Ramadhanti was called up to the national team in 2017 after winning the 2017 National Championships with Kusharjanto. In August 2017, Ramadhanti won the mixed doubles gold, mixed team silver, and girls' doubles bronze at the Asian Junior Championships. Ramadhanti was selected to join the Indonesia national team for the 2017 World Junior Championships, where she and Kusharjanto became runners-up to compatriots Rinov Rivaldy and Pitha Haningtyas Mentari in three games. Later on, Ramadhanti reached the semi-finals of Indonesia International Series with Imanuela. She won her first senior international tournament at the Indonesia International Challenge in the mixed doubles event with Kusharjanto.
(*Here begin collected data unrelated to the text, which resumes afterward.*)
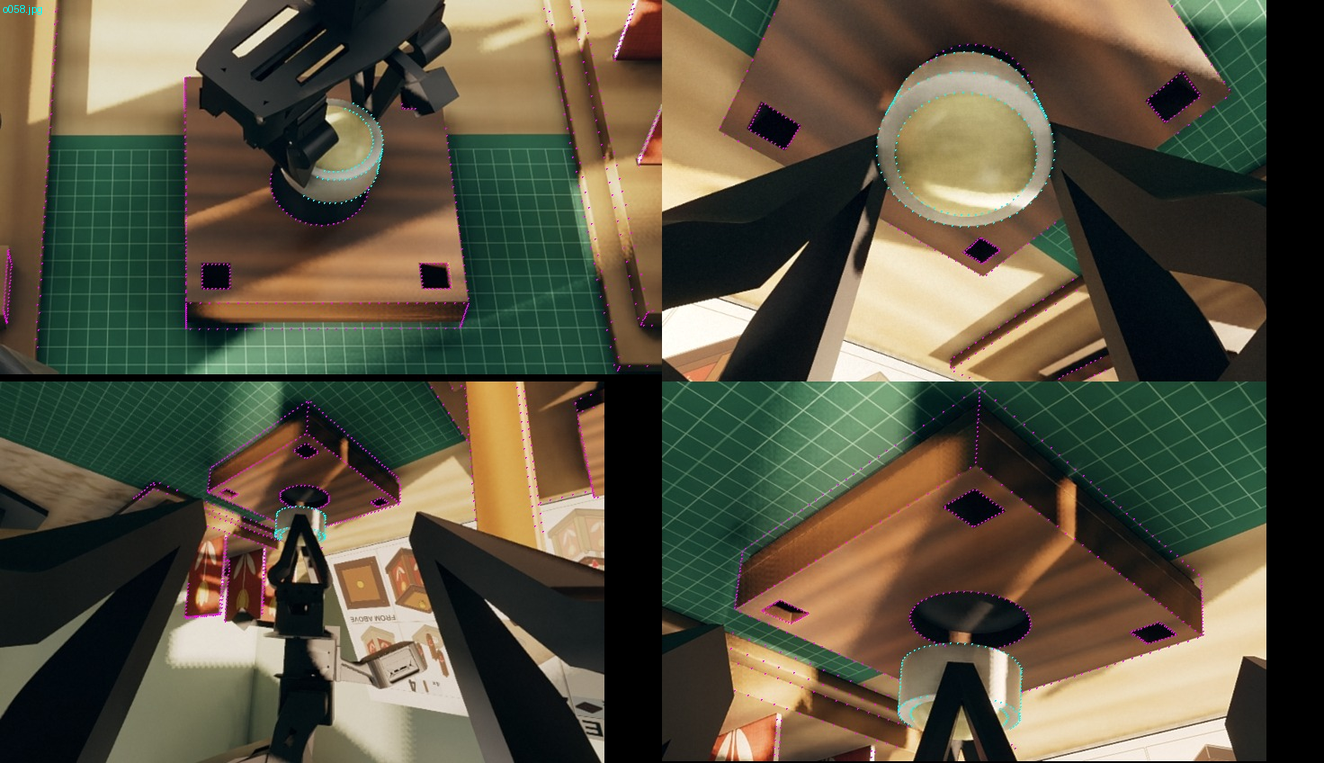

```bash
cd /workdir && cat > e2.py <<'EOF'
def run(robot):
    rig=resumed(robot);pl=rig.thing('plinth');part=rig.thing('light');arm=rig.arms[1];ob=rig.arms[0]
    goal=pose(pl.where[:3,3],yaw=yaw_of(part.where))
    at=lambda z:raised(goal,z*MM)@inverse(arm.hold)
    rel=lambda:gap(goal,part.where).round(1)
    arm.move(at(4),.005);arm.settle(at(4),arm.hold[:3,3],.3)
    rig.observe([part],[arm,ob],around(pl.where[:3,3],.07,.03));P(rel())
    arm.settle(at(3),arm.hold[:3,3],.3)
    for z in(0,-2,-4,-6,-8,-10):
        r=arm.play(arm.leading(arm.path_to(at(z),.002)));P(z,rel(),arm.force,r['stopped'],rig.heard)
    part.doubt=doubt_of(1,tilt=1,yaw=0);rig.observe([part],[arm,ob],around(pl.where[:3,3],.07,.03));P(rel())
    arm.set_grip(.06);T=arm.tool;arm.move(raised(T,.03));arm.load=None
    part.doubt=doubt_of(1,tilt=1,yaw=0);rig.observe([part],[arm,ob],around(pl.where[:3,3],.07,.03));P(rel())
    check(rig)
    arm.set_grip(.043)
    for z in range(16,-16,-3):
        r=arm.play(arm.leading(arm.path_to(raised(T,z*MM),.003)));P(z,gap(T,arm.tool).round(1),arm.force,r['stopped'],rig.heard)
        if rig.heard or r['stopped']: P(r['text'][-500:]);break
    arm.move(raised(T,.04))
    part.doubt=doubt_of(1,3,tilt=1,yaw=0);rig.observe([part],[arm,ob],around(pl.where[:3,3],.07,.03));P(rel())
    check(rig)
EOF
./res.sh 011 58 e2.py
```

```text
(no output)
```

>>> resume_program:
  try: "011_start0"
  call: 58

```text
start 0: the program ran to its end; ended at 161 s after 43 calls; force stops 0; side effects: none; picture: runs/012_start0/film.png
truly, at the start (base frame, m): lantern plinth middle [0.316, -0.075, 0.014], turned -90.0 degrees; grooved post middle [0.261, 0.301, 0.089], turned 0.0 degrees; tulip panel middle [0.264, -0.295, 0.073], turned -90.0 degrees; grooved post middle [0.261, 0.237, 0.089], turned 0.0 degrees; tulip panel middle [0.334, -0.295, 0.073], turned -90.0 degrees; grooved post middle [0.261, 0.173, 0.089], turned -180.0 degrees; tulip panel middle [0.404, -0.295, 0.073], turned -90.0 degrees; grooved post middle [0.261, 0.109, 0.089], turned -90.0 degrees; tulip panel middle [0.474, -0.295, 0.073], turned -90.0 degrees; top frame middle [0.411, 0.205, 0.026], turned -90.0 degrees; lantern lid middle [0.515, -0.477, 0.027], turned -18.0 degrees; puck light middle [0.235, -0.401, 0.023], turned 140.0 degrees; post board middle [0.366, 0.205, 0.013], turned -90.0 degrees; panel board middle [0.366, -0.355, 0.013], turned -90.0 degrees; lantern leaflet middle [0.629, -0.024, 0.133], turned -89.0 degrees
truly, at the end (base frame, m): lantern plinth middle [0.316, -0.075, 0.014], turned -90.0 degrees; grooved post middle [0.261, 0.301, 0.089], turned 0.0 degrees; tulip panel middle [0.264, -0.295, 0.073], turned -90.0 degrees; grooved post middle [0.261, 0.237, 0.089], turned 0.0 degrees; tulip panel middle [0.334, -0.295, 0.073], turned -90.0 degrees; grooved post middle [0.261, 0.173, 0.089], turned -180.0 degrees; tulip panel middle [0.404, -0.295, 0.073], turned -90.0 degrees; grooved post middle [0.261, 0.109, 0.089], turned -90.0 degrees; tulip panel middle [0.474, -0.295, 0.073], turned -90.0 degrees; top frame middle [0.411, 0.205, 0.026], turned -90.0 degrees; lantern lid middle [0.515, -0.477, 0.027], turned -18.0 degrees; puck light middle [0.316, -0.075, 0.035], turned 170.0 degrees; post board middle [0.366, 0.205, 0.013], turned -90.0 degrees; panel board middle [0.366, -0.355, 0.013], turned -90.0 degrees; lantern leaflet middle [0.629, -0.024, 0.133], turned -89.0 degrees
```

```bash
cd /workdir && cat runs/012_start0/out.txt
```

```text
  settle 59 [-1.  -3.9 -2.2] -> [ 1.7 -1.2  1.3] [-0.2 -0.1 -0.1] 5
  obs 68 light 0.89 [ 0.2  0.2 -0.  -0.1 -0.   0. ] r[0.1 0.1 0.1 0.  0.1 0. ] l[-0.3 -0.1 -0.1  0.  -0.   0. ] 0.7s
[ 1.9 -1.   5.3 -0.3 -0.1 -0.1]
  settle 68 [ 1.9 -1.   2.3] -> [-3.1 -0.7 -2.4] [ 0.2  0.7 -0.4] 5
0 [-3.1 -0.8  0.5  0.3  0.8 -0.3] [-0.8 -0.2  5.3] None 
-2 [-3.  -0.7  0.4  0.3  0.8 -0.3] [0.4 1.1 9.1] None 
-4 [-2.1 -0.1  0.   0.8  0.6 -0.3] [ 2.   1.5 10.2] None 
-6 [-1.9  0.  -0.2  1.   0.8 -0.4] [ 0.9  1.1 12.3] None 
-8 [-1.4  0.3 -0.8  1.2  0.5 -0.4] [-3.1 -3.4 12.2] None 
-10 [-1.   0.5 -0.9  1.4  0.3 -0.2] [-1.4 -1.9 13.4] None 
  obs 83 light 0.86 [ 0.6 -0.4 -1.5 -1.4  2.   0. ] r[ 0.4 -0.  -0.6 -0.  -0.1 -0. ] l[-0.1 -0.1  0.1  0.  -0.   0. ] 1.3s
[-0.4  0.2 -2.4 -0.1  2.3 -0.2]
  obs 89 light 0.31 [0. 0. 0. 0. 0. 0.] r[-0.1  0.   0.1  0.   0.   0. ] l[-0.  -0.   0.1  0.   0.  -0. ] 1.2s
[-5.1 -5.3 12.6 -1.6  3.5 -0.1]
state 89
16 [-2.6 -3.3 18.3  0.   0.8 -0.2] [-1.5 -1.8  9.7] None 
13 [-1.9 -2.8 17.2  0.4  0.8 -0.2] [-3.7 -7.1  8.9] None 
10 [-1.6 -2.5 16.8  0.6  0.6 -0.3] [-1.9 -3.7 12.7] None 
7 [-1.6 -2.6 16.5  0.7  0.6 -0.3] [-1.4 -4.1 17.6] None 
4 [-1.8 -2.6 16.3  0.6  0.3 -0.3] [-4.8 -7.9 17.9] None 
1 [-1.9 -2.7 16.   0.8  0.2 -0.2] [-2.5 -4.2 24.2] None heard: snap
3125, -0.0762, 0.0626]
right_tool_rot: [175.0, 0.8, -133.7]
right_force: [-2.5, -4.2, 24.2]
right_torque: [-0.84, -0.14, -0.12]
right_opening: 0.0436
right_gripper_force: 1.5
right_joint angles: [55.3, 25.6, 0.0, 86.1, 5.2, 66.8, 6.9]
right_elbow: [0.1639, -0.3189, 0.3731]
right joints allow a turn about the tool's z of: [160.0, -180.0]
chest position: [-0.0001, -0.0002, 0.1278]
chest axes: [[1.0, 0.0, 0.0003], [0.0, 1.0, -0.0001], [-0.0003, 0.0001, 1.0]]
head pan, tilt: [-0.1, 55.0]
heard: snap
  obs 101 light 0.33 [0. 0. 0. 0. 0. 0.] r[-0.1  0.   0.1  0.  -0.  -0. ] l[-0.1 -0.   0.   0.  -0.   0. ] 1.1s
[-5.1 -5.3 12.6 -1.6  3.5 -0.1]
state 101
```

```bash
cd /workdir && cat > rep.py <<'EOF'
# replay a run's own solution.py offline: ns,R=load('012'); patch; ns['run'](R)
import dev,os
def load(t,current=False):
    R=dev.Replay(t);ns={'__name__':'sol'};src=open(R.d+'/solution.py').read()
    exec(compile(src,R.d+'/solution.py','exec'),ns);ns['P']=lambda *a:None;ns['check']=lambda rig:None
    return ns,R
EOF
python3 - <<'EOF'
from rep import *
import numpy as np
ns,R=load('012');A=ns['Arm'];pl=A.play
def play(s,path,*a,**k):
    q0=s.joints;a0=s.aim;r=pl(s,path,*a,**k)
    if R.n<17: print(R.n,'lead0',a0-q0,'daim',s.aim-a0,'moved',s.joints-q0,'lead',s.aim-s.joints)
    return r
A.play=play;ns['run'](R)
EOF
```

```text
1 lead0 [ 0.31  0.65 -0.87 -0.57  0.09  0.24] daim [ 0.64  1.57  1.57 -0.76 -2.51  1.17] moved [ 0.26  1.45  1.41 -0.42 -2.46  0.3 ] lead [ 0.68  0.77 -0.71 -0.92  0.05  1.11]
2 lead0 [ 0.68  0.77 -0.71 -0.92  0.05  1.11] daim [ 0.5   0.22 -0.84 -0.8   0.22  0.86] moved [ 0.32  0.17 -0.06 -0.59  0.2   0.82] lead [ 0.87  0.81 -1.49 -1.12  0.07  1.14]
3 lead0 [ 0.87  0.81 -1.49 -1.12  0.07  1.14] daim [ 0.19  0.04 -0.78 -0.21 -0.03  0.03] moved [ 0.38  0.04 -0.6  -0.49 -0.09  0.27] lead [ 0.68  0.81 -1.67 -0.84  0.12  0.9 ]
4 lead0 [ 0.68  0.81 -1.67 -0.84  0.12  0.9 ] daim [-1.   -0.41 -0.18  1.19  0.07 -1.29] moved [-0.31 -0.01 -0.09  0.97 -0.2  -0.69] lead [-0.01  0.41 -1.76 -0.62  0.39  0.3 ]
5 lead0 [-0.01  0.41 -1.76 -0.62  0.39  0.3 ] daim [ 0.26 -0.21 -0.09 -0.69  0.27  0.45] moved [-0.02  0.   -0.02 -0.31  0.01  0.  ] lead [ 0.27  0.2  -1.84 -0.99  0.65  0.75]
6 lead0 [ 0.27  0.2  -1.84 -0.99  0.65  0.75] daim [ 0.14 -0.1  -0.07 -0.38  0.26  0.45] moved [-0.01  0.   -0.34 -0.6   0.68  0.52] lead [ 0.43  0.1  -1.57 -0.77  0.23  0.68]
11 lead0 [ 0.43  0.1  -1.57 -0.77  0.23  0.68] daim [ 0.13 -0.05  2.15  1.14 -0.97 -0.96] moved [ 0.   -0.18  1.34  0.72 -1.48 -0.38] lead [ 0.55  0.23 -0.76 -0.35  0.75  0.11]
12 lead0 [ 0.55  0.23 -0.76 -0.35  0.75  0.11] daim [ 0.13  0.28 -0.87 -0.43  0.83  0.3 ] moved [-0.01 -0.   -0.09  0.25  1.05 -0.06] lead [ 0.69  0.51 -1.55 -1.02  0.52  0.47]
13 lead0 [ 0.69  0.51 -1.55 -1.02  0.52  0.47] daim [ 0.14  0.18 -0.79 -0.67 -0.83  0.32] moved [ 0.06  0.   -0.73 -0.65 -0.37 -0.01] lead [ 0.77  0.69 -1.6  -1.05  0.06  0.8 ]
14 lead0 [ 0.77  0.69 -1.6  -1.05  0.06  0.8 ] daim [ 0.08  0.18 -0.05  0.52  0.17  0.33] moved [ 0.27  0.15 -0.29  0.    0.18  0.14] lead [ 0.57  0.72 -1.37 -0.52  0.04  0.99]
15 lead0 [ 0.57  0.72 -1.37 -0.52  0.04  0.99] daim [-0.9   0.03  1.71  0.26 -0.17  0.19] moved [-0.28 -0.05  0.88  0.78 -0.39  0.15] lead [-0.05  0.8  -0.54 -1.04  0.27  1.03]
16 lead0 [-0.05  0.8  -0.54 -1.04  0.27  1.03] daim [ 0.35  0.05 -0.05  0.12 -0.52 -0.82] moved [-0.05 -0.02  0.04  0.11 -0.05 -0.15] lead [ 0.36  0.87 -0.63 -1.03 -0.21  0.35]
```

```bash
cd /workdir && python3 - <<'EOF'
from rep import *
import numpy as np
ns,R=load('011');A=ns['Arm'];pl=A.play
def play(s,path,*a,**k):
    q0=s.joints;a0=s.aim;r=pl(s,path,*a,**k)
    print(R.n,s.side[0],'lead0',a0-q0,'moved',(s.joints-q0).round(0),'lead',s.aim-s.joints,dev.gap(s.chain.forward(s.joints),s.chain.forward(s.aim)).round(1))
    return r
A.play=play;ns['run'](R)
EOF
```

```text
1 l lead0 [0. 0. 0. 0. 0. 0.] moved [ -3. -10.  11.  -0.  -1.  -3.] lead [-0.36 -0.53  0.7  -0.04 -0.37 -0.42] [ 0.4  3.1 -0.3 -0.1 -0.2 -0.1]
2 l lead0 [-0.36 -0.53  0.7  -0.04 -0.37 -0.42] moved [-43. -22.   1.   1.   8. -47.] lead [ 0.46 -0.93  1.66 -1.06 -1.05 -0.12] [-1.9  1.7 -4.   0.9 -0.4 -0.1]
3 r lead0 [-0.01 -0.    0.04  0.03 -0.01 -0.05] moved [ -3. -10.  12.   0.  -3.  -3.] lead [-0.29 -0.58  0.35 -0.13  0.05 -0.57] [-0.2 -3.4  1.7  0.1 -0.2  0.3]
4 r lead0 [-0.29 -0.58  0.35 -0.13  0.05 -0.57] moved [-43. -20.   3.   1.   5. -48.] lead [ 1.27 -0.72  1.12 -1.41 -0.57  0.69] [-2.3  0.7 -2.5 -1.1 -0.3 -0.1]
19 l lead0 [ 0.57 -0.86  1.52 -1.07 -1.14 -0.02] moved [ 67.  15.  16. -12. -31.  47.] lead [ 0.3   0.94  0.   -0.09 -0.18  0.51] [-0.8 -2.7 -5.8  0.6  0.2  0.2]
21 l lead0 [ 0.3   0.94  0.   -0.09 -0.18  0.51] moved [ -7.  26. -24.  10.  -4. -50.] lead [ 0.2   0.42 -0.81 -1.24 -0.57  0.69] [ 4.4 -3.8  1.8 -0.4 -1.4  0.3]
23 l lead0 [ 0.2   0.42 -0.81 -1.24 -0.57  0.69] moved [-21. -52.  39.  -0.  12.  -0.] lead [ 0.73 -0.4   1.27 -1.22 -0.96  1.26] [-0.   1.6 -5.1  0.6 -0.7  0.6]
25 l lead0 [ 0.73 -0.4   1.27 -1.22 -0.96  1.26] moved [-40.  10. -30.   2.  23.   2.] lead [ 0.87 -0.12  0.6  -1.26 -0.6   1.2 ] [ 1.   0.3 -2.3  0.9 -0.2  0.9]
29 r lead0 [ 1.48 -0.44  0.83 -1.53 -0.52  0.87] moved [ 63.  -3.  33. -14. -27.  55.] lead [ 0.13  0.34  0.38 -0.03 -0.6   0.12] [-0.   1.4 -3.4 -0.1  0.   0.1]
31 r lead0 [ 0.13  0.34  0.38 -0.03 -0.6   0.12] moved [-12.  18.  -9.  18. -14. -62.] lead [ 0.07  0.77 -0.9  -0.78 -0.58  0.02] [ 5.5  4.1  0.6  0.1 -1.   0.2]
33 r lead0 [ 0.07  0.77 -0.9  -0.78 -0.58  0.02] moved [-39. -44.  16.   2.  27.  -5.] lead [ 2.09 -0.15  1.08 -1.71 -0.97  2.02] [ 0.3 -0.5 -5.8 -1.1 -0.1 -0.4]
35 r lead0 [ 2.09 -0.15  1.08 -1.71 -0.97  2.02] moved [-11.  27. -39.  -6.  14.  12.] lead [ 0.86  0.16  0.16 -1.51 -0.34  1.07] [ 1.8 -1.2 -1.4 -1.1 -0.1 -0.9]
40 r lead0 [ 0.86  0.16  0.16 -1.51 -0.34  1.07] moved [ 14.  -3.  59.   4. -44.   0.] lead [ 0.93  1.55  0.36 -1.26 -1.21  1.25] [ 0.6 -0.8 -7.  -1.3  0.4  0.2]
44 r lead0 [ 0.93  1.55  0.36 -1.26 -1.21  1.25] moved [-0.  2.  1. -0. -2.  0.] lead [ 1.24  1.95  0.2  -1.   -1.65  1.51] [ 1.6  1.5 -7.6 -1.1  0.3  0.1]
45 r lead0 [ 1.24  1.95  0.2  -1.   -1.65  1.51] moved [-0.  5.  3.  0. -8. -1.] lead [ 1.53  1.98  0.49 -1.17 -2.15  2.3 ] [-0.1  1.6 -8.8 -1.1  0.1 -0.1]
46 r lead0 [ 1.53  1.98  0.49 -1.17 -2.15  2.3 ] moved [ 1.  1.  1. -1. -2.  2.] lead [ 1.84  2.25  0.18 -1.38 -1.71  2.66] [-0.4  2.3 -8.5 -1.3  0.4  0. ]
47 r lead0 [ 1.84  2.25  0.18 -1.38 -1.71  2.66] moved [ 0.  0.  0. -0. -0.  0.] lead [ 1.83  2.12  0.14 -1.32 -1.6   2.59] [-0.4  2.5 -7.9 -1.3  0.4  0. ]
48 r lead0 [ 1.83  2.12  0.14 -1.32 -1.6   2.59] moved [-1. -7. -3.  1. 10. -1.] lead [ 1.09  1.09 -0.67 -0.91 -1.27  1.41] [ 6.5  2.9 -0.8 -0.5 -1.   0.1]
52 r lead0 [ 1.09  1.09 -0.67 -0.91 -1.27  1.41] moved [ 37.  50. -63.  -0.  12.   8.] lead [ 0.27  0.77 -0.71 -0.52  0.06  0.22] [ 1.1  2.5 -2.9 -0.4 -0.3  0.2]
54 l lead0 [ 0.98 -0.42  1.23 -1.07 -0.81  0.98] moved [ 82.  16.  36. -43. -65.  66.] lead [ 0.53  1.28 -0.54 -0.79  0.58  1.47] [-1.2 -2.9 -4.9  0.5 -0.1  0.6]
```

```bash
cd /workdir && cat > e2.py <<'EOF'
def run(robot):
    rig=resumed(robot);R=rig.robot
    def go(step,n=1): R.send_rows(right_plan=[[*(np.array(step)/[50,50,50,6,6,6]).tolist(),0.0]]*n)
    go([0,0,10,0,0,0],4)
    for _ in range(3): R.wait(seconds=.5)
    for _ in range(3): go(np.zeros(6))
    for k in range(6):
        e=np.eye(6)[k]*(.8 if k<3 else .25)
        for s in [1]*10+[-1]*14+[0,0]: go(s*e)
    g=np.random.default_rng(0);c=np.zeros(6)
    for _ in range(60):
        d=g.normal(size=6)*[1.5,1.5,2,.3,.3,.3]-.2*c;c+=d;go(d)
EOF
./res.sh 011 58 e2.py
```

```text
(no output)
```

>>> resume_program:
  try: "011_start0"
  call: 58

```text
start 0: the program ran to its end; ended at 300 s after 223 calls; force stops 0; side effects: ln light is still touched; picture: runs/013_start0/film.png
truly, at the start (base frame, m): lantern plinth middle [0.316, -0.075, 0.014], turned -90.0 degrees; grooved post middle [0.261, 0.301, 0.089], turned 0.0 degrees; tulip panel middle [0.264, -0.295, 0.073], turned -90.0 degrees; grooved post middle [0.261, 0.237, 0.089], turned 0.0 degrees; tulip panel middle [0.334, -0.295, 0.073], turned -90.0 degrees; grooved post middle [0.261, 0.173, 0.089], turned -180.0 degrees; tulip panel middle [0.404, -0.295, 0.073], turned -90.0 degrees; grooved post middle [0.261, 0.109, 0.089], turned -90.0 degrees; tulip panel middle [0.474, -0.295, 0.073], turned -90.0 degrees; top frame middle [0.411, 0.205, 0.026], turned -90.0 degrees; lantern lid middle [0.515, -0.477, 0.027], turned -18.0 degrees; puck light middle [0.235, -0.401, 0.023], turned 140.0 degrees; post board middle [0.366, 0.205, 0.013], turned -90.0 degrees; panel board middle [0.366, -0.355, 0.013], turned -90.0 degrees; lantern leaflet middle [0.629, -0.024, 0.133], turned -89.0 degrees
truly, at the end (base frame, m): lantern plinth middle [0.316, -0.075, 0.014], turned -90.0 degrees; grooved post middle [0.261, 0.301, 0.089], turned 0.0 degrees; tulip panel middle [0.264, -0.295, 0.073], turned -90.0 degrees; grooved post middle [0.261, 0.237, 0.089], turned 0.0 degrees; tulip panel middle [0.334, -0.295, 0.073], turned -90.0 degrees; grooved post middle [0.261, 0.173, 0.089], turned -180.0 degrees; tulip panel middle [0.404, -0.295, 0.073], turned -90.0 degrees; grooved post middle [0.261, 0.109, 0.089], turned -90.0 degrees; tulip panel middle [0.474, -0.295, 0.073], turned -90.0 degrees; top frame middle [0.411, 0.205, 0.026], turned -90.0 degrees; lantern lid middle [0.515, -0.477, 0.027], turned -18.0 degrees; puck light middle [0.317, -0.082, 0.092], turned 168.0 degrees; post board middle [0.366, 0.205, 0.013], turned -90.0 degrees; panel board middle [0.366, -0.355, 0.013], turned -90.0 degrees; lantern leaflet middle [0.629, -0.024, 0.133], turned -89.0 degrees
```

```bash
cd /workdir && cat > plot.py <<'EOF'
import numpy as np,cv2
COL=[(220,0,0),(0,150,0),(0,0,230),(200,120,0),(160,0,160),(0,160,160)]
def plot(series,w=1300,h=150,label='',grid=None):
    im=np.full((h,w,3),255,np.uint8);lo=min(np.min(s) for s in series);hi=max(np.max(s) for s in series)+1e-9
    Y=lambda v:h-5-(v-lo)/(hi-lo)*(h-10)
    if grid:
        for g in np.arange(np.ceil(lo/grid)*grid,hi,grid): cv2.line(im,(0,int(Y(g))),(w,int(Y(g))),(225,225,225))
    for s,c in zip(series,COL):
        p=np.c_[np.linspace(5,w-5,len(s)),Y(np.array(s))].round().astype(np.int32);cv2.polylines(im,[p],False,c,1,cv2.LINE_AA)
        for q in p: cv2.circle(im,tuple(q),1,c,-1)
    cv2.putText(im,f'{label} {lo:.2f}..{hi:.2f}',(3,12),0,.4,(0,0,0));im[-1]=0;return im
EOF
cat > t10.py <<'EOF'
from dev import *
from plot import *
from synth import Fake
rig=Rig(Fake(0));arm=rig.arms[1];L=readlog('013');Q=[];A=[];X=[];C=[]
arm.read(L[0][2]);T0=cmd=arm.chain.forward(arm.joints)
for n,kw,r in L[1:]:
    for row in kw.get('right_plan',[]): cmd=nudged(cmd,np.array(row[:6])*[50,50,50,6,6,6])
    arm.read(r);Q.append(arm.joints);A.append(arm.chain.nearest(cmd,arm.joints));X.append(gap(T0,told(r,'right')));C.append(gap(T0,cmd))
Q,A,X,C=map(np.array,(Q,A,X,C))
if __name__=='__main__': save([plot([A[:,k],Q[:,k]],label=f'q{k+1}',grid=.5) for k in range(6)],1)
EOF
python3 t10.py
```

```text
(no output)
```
In 2018, Ramadhanti achieving success across multiple categories. In the mixed doubles, she continued her partnership with Kusharjanto, notably securing a silver medal at the 2018 World Junior Championships in Canada, after an all-Indonesian final against Leo Rolly Carnando and Indah Cahya Sari Jamil. Earlier that year, the duo also reached the quarter-finals of the Asian Junior Championships. In the girls' doubles, Ramadhanti primarily competed alongside Imanuella. Together, they reached the semi-finals of the Asian Junior Championships to earn a bronze medal and followed this with a silver medal at the World Junior Championships. Additionally, they transitioned into senior-level competition, reaching the quarter-finals in the Thailand Masters, and semi-finals of both the Finnish Open and the Hyderabad Open. Throughout the year, Ramadhanti was also a key contributor to the Indonesian junior squad, helping the team secure bronze medals at both the Asian and World Junior Mixed Team Championships.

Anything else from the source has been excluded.